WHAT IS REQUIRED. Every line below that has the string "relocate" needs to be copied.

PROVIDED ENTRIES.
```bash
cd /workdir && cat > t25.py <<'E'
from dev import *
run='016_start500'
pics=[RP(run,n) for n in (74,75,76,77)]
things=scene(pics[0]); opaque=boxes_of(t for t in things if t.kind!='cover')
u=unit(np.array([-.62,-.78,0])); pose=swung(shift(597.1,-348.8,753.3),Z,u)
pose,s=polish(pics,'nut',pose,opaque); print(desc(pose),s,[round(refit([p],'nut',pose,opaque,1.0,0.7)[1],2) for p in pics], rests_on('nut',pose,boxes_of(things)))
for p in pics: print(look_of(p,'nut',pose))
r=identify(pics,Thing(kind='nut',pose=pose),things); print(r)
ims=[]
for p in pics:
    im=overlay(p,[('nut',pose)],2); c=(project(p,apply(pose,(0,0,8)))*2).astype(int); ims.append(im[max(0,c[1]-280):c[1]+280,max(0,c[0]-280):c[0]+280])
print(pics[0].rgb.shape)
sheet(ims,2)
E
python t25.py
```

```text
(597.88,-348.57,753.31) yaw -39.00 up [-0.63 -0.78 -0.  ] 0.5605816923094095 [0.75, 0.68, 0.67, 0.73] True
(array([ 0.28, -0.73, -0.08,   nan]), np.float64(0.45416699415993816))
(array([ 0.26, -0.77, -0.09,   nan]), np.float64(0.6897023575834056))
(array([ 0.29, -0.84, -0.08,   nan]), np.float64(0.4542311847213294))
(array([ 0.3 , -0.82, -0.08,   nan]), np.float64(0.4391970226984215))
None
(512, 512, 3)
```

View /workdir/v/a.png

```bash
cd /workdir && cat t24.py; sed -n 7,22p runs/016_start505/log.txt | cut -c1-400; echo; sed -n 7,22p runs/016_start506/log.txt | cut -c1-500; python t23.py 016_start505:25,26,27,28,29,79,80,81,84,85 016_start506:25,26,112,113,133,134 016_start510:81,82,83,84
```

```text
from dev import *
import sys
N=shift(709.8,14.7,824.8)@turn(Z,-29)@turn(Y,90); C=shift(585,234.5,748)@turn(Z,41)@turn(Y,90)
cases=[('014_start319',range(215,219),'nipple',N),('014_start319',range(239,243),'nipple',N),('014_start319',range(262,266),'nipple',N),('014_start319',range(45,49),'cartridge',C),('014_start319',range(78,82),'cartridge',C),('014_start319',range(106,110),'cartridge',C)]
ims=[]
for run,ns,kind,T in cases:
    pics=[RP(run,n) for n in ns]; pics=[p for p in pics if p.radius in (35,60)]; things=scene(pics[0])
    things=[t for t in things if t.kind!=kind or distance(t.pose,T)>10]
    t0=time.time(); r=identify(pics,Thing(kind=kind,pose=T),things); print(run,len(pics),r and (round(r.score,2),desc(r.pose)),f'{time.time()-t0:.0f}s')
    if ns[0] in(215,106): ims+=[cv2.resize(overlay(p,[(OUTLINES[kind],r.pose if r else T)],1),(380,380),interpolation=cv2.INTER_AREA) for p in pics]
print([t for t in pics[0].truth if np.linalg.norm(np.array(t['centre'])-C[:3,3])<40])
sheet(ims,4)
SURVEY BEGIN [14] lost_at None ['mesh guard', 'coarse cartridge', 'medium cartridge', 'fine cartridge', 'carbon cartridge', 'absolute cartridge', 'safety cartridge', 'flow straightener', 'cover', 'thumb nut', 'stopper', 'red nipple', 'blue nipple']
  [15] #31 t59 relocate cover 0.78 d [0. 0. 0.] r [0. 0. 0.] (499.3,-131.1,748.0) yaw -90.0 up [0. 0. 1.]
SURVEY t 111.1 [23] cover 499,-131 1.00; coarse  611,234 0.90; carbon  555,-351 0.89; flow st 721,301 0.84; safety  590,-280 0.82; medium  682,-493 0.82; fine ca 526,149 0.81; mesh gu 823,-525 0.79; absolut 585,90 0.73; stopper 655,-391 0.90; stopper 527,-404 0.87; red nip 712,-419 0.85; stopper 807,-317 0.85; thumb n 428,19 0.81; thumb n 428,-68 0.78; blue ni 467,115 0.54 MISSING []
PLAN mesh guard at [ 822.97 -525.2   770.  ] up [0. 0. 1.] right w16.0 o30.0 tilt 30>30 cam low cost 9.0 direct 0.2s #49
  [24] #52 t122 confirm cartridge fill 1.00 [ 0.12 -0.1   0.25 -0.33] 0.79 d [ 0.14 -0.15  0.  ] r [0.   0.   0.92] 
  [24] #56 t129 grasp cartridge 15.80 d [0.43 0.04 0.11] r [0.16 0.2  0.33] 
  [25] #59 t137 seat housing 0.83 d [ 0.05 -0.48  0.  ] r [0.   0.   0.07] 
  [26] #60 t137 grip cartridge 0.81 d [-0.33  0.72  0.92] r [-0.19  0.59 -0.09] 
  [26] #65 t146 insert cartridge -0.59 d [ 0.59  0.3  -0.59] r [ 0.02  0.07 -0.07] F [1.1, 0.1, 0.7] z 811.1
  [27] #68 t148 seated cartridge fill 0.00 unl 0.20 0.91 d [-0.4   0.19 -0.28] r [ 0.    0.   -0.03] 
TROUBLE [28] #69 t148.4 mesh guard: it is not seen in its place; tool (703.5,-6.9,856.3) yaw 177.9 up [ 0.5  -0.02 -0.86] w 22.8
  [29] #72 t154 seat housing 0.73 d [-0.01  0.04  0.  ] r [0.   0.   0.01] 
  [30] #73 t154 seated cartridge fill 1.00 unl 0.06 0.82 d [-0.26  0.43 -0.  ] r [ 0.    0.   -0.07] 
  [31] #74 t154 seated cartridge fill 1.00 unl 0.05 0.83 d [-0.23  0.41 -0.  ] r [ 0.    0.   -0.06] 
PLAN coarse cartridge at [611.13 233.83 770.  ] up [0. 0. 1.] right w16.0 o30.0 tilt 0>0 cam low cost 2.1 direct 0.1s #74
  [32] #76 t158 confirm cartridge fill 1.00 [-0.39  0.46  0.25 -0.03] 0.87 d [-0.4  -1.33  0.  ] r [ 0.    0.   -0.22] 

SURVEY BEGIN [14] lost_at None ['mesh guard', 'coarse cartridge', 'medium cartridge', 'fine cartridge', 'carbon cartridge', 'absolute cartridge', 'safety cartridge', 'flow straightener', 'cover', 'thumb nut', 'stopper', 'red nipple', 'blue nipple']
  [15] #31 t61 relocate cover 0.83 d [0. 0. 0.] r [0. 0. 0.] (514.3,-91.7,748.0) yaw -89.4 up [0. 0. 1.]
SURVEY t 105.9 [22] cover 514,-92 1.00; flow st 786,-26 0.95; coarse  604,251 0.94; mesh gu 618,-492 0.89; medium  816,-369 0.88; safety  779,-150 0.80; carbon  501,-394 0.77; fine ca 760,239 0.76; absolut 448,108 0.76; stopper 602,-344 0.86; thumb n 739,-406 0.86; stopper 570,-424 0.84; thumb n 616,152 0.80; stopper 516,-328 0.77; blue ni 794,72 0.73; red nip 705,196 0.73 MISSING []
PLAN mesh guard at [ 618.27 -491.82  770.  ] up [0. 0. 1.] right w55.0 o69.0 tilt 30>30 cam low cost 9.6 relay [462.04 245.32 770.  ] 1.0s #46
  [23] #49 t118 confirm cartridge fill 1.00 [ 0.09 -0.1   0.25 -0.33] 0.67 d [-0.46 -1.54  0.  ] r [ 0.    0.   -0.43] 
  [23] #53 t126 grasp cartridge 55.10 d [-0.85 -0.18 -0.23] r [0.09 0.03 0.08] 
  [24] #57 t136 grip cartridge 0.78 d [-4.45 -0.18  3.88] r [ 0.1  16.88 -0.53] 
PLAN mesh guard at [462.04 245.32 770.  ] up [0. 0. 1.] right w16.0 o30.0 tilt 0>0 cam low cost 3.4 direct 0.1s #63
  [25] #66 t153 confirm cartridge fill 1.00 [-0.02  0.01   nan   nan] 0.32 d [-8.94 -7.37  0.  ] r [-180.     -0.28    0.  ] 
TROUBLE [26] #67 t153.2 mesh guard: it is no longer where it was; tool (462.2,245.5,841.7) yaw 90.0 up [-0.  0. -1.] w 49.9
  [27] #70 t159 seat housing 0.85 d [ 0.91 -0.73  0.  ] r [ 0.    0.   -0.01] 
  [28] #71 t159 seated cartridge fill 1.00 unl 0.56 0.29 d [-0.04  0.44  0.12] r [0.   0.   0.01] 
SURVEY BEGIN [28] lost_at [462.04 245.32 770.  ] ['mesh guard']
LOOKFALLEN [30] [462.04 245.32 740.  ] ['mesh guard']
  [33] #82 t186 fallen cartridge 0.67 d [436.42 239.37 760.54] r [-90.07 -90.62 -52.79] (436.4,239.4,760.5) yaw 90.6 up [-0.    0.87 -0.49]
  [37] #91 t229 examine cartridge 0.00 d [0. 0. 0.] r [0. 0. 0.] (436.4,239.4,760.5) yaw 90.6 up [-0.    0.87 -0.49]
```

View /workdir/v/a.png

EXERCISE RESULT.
  [15] #31 t59 relocate cover 0.78 d [0. 0. 0.] r [0. 0. 0.] (499.3,-131.1,748.0) yaw -90.0 up [0. 0. 1.]
  [15] #31 t61 relocate cover 0.83 d [0. 0. 0.] r [0. 0. 0.] (514.3,-91.7,748.0) yaw -89.4 up [0. 0. 1.]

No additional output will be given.